I have not yet gone for a ride on the Roue de Paris, the 200-ft high Ferris wheel on the Place de la Concorde, but I have taken its picture. Not to be confused with the Grande Roue, which was erected in Paris for the 1900 Exposition Universelle and stood for 20 years, the Roue de Paris went up for the millennium celebration in 2000 and seems to be here to stay. I had a look at it this morning, running down the Champs-Elysées on the homeward leg of a seven-mile run on my 31st day in Paris.
On Sundays the road along the Seine is closed to cars, and I started down it, heading west toward the Eiffel Tower, then across the Pont d’Iena, planning to sneak up on the Arc de Triomphe by one of the 12 streets that converge on it. It was my first crossing of the bridge between the Eiffel Tower and the Palais de Chaillot, and it was free of the thronging tourists who would soon arrive.
Reaching the top of the steps near the Trocadéro Métro station, I passed between the eight golden statues that stand facing each other, four on each side, officially welcoming me to the 16th arrondissement. After a few zigs and zags I ended up on Rue de la Pompe, running past a pub called Honest Lawyer. Rue de la Pompe dead-ends at Avenue Foch, the wide and well-heeled street that runs between the Bois de Boulogne and the Arc de Triomphe. I hung a right and came up the hill, happy not to have missed my planned inspection of the famous Arc, commissioned by Napoleon in 1806 as a slap on his own back for the great job he was doing watering the fields of Europe with the blood of soldiers both French and foreign.
After taking the Place Charles de Gaulle side of the circle around the Arc, I turned down the Avenue des Champs-Elysées, passing an arcade called Publicis Drugstore, which houses several businesses, none of which is a pharmacy.
Ordering a sandwich, something I do as least once a day, can be a great opportunity to learn a few new words of French. Walking back from a meeting around lunchtime last Friday I ducked into a tiny sandwich shop on a side street between Quai Voltaire and Blvd St-Germain. I bent down to inspect the various sandwiches piled in the glass case and then met the penetrating gaze and raised eyebrows of the Sandwich Man. Loudly confident and hungry, I placed my order.
“Un club thon!” I said, forgetting that thon means tuna.
“Chaud?” The Sandwich Man asked convincingly.
“Pourquoi pas.” I fired back, sounding even hungrier than before.
So I ended up with a hot tuna sandwich, which was quite good, but not exactly what I had in mind.

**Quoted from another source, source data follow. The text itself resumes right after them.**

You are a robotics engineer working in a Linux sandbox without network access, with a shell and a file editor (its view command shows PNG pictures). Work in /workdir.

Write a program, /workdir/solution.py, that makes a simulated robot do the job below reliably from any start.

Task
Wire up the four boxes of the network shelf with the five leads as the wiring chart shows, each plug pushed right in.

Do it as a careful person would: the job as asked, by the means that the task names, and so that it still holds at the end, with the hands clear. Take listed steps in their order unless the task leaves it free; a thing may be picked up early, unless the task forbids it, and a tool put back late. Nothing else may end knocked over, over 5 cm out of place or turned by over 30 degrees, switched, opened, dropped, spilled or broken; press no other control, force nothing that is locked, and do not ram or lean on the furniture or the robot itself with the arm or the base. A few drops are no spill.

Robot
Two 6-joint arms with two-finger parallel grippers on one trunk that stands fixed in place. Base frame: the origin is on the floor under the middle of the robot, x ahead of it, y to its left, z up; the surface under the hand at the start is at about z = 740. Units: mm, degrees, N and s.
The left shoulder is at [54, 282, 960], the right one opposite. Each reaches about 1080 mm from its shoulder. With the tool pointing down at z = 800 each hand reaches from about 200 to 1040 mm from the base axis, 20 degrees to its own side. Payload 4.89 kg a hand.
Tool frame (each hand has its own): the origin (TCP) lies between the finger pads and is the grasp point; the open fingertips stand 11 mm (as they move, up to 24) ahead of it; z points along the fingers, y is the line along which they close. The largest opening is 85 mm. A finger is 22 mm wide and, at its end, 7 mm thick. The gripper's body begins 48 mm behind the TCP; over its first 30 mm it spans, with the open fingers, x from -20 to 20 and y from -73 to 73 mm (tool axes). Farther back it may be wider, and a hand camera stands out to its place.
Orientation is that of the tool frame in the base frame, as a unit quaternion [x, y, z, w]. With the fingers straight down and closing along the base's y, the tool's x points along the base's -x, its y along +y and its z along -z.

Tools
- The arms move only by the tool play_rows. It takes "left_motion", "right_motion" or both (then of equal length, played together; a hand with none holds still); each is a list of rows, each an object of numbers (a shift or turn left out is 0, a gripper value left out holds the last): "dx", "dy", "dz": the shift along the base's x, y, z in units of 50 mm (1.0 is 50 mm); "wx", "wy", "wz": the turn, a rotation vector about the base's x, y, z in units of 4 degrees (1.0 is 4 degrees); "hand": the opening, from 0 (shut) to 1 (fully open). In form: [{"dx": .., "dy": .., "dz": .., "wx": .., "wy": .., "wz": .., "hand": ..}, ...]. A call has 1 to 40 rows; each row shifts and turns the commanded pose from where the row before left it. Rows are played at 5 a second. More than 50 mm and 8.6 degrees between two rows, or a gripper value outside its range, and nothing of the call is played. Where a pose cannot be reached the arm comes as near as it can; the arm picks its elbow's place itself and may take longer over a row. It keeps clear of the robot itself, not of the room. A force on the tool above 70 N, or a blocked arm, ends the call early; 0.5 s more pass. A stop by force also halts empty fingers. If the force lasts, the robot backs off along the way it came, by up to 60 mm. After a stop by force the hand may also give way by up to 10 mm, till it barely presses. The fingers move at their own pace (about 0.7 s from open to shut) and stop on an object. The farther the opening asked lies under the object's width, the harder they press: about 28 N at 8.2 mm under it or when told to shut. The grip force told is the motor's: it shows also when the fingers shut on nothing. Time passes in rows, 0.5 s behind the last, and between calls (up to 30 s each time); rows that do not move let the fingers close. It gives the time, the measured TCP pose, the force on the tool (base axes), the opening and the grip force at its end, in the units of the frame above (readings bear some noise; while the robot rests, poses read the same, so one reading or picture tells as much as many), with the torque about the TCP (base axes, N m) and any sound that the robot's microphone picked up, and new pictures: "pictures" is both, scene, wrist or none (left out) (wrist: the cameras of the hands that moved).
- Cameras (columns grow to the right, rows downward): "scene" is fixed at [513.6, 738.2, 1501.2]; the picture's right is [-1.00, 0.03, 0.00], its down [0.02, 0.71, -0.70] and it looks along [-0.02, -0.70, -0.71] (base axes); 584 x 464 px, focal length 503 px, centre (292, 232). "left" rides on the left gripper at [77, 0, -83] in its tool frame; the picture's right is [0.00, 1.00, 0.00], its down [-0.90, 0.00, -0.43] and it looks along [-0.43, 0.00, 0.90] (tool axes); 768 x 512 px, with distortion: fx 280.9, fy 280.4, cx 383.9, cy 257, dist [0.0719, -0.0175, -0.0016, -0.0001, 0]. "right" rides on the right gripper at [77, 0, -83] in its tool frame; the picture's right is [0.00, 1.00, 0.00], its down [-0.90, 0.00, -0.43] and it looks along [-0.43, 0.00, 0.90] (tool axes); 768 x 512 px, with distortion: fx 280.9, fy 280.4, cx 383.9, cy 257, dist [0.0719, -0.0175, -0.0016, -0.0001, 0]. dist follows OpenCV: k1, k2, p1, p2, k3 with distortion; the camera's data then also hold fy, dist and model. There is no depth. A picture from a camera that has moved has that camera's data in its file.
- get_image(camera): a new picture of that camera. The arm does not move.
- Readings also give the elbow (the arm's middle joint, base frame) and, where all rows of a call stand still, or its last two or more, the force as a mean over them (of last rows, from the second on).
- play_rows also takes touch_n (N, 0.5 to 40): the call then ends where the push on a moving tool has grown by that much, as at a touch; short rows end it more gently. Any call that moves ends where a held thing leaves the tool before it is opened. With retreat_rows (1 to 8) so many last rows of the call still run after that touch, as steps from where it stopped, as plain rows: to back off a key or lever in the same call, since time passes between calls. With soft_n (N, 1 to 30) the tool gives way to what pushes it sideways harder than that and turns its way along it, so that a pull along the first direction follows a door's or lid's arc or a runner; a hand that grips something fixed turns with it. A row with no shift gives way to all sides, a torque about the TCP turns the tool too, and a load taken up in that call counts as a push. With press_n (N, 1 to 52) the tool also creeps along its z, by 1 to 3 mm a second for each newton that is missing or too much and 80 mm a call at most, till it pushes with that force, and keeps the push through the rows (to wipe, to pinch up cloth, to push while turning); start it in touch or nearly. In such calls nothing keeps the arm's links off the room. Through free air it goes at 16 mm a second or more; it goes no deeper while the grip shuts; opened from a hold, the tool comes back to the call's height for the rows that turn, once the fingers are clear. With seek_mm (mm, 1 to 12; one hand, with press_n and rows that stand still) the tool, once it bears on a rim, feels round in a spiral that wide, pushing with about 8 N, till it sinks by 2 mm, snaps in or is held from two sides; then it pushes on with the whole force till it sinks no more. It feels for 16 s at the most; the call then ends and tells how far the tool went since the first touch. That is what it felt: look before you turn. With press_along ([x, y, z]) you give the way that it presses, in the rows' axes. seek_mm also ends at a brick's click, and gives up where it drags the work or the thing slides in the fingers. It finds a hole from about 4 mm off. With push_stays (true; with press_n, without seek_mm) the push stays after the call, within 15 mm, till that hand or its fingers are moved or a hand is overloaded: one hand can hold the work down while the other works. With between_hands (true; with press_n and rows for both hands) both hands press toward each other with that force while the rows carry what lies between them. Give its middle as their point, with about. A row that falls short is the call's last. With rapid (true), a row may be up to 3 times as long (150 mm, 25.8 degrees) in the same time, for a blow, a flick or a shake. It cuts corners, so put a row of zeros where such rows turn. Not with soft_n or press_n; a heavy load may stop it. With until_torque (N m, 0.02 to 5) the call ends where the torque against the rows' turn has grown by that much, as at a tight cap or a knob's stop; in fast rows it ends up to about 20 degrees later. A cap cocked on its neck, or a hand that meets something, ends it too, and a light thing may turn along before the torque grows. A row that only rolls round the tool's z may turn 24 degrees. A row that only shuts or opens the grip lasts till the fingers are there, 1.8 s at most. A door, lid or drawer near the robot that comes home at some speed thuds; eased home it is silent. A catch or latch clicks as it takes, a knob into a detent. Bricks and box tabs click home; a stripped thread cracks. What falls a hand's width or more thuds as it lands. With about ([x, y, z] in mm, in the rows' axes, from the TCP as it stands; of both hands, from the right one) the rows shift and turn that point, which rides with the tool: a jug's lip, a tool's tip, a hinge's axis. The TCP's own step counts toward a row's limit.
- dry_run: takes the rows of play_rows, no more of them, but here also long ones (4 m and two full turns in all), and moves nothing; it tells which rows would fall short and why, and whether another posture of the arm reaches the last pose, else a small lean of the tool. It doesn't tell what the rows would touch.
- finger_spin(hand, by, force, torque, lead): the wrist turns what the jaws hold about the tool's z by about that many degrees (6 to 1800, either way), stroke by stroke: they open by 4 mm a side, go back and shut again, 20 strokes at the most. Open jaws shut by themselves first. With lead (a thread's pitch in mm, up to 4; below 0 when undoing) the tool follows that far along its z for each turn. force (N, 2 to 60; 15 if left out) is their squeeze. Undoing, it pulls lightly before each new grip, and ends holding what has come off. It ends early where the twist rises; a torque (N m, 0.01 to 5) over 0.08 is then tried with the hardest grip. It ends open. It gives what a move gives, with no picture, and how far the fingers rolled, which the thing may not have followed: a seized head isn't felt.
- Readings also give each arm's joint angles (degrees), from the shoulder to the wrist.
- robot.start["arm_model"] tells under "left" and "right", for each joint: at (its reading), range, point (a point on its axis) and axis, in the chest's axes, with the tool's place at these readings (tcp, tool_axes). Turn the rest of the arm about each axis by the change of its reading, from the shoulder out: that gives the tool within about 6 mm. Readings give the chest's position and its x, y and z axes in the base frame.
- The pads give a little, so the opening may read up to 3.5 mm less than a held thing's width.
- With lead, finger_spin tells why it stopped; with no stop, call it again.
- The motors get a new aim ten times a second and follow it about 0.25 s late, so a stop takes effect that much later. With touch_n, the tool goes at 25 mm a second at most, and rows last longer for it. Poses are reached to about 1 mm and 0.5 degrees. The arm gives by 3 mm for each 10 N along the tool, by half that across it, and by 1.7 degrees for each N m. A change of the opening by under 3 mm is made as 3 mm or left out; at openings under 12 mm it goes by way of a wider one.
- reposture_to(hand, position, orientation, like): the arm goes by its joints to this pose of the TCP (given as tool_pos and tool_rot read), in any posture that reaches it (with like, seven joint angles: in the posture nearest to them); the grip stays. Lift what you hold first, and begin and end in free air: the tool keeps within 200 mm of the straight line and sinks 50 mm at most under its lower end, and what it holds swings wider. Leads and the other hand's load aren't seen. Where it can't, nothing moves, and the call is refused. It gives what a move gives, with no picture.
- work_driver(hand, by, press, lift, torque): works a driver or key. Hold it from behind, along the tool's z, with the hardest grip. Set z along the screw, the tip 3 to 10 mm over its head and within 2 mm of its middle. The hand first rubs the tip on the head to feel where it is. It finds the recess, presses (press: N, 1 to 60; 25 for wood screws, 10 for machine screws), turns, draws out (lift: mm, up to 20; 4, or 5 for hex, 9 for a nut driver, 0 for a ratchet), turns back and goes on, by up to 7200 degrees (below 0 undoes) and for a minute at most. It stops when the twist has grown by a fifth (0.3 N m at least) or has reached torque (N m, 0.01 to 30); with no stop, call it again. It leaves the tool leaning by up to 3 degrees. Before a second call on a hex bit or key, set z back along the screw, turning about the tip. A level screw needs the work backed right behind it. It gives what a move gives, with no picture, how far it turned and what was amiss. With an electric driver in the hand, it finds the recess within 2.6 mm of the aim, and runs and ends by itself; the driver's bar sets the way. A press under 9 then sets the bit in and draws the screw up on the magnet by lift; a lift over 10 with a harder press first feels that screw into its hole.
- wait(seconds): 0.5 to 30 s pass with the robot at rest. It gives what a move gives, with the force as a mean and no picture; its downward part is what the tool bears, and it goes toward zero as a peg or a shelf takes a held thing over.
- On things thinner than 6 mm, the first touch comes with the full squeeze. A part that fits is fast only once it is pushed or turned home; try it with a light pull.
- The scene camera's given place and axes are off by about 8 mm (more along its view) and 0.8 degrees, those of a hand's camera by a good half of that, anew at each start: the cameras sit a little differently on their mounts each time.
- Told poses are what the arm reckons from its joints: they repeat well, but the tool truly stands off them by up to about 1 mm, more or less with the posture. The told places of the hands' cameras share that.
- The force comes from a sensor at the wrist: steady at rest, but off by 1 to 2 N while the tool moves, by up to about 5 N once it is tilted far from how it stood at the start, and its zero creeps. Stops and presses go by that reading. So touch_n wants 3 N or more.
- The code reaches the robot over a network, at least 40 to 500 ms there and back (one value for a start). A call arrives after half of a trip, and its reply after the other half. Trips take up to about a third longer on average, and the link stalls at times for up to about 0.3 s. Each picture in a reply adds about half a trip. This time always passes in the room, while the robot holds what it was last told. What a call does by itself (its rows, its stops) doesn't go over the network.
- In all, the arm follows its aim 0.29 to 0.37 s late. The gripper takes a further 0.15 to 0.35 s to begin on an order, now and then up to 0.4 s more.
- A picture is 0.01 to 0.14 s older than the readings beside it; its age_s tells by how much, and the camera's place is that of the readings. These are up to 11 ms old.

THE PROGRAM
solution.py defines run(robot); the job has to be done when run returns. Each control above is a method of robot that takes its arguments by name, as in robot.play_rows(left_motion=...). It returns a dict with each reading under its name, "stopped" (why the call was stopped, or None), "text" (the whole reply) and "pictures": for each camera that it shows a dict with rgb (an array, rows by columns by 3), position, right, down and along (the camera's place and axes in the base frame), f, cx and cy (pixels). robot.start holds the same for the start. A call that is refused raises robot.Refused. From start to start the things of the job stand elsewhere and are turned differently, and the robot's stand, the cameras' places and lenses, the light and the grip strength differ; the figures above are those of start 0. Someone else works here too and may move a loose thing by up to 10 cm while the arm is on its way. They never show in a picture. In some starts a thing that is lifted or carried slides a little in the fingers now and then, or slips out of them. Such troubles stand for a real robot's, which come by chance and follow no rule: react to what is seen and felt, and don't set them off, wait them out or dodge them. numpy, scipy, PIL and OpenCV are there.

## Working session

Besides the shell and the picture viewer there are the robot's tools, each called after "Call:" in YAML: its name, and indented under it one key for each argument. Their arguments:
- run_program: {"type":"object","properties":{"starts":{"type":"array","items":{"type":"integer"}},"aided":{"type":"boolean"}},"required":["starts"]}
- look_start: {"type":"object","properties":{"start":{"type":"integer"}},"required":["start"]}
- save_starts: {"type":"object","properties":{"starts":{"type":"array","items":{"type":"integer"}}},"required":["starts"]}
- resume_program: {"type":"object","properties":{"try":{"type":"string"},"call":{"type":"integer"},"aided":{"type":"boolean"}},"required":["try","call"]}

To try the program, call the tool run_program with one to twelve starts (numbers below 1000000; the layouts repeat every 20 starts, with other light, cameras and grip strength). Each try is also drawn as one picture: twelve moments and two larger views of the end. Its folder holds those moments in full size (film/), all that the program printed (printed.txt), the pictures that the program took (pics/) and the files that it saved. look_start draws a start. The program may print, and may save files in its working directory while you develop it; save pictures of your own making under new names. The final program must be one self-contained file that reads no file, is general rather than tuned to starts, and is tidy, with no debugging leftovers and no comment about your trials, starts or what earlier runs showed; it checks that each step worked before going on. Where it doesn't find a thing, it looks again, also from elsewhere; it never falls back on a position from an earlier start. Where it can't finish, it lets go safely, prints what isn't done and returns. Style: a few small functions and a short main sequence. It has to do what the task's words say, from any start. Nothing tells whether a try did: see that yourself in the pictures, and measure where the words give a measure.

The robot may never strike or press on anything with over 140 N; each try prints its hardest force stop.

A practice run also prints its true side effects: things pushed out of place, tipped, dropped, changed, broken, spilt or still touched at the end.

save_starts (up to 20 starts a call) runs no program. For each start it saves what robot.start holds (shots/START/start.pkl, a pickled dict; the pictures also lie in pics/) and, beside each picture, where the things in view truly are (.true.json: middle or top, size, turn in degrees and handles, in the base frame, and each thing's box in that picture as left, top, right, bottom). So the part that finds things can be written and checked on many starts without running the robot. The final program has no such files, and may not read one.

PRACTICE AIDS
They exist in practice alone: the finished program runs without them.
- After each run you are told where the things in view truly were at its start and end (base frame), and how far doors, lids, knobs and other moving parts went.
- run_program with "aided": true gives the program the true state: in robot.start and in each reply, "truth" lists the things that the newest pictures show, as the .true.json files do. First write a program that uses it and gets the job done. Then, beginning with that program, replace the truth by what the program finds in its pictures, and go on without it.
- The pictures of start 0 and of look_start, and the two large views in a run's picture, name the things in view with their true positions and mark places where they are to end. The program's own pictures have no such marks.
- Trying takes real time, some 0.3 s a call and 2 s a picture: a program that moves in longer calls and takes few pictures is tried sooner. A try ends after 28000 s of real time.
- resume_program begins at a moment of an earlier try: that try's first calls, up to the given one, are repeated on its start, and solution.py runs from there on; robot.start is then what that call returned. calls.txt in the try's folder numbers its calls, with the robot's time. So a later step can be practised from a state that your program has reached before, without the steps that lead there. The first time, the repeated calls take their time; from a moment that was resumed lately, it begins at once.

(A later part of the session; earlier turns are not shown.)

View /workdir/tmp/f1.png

Three days after arriving in Paris I left, taking the Eurostar to London to spend Christmas with friends. I was sitting in the waiting area at the Gare du Nord when an announcement came over the public address system. First in French and then in English, a female voice belabored a forlorn and captive audience:
“This is a security announcement. A pink bag of chocolates and candies has been left unaccompanied at the UK Customs desk. If is it not claimed immediately by its owner it will be destroyed by security personnel.”
I was deflated by this news, gathering that Paris suffers from the same over-securitization that has a hold on the United States like Br’er Rabbit grappling with the Tar Baby. I pictured a couple of under-appreciated gendarmes waiting an obligatory five minutes, then tearing into a kilo of fancy Parisian chocolates and stuffing peppermint sticks into their pockets for later. I was jerked from my malaise by the blur of an octogenarian Asian woman sprinting toward the Customs desk to rescue her stocking stuffers from the cops.
Paris does Christmas well. Strings of white lights are everywhere, Christmas trees stand in front of public buildings, and fake snow is spray-painted on the windows of shops and cafés across the city, yet somehow Paris does not succumb to the kitsch of other cities decorated for the holidays. In spite of all the window dressing, the city isn’t trying to look good, she just does. Like a woman I saw yesterday in the Rue Mouffetard. She was walking toward me in the middle of the street, slamming her stiletto-heeled boots into the ground with each step, her hair bouncing, her head and shoulders motionless, a thousand-yard stare glazing her dark brown eyes. She was wearing little black shorts over black tights and a black leather jacket made top-heavy by a huge fur collar that I hoped was real. This Parisian goddess, announcing herself like a Clydesdale on a cobbled street, was probably just running out from her job at the bank to grab un club thon. This is the beauty of Paris, or one of them, anyway.